While headlines scream about the rising costs of groceries, power bills, and climate policy flops, something subtler is brewing in Ottawa: a quiet retreat from the Trudeau-era firearms ban.
The 2025 Liberal Pre-Budget Consultation survey offers Canadians an opportunity to influence the Mark Carney government’s public spending priorities.[i]
For gun owners, hunters, sport shooters, and those who care about evidence-based public safety policy, Question 3 is the battlefield.
This question invites Canadians to choose which federal priorities deserve funding. Among the options?
“Completing the firearms buyback program.”
Trudeau’s Firearms Confiscation Compensation Scheme is an expensive political stunt that has already lost credibility in the eyes of the media, economists, and even elements within the Liberal Party itself.
We suggest checking one to three of the following options for Question 3:
- Investing in the Canadian Armed Forces
- Recruiting more RCMP and Canada Border Services Agency personnel to strengthen border security and combat organized crime
- Make bail policies stricter for violent and major crimes
- Investing in Canada’s Arctic
- Making dual-use investments which serve defence as well as civilian readiness such as airports, ports, telecommunication and emergency preparedness systems
- Building up Canada’s defence industries
When the Media Turns, So Do the Liberals
The Globe and Mail published a surprising op-ed from Robyn Urback calling Ottawa’s Firearms Confiscation Compensation Scheme indefensible, exorbitantly expensive, and politically toxic.[ii]

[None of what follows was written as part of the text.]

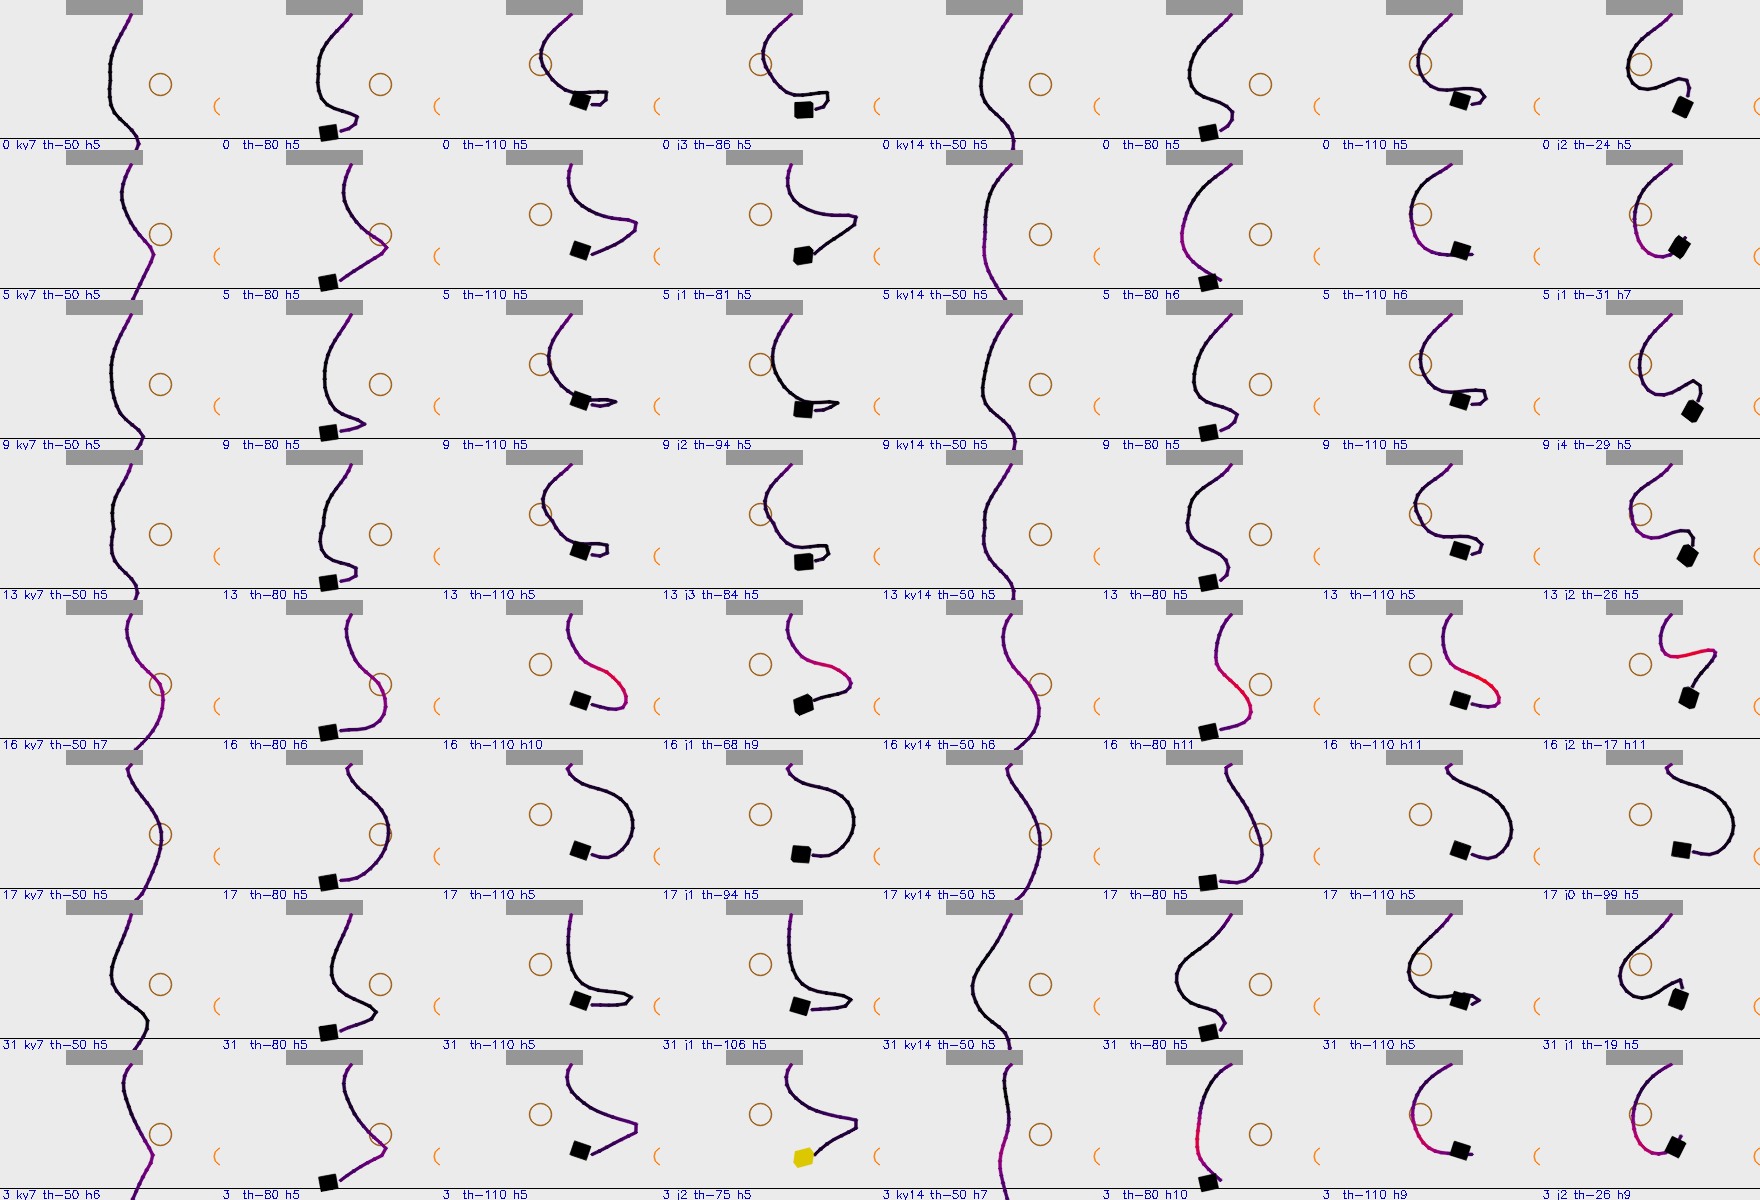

“The proposed buyback program, by contrast [with the carbon tax],” Urback writes, “isn’t defensible by any measure: it targets the wrong weapons, legally owned by the wrong people, to try to tackle a problem it will absolutely not address. It is already overly bureaucratic, incredibly complicated, and exorbitantly expensive.”
When Liberal-friendly media breaks ranks, government policy shifts soon follow.
Mark Carney is no fool. He’s watching the backlash. He knows how to read political wind. And if gutting this program saves political capital for more “climate initiatives,” he’ll do it in a heartbeat.
After all, this is the same man who’d bankrupt the country on carbon credits while suddenly pretending to be frugal over a $600 million gun control budget.
Sacrificing Quebec’s Dairy Cartel Show a Bigger Game
On the same day as the Pre-Budget Survey was announced, the Liberals softened their stance on long-standing dairy protections. Quebec’s dairy quotas were untouchable for decades, yet today they’re being sacrificed on the altar of trade with New Zealand.[iii]
If the dairy cartel can be cracked, so can the sacred cow of “gun control saves lives.”
Especially when even Liberal supporters admit it doesn’t.
Complete the Pre-Budget Consultation Survey and pay close attention to the options in Question #3.
https://www.canada.ca/en/department-finance/programs/consultations/2025/pre-budget-consultations-2025.html
[i] https://www.canada.ca/en/department-finance/programs/consultations/2025/pre-budget-consultations-2025.html
[iii] https://www.canada.ca/en/global-affairs/news/2025/07/minister-sidhu-and-minister-macdonald-statement-on-resolution-of-the-cptpp-dairy-tariff-rate-quotas-dispute-with-new-zealand.html

1 Comment
Carl Robb
The legal firearm confiscation is nothing but theft of legally owned, legally used personal private property. It will do absolutely nothing to prevent crime and is based on an emotional push by anti-gun people who mostly know nothing about legal firearms. This huge amount of money would be much better spent on border security, armed forces equipment and hospitals, dry out centres for drug dependant people. I have personally lost a large amount of income that I earned as a predator control hunter on local ranches where my semi-automatic rifle was a necessity to conduct this work. It has made life much more difficult for me as a senior on pension.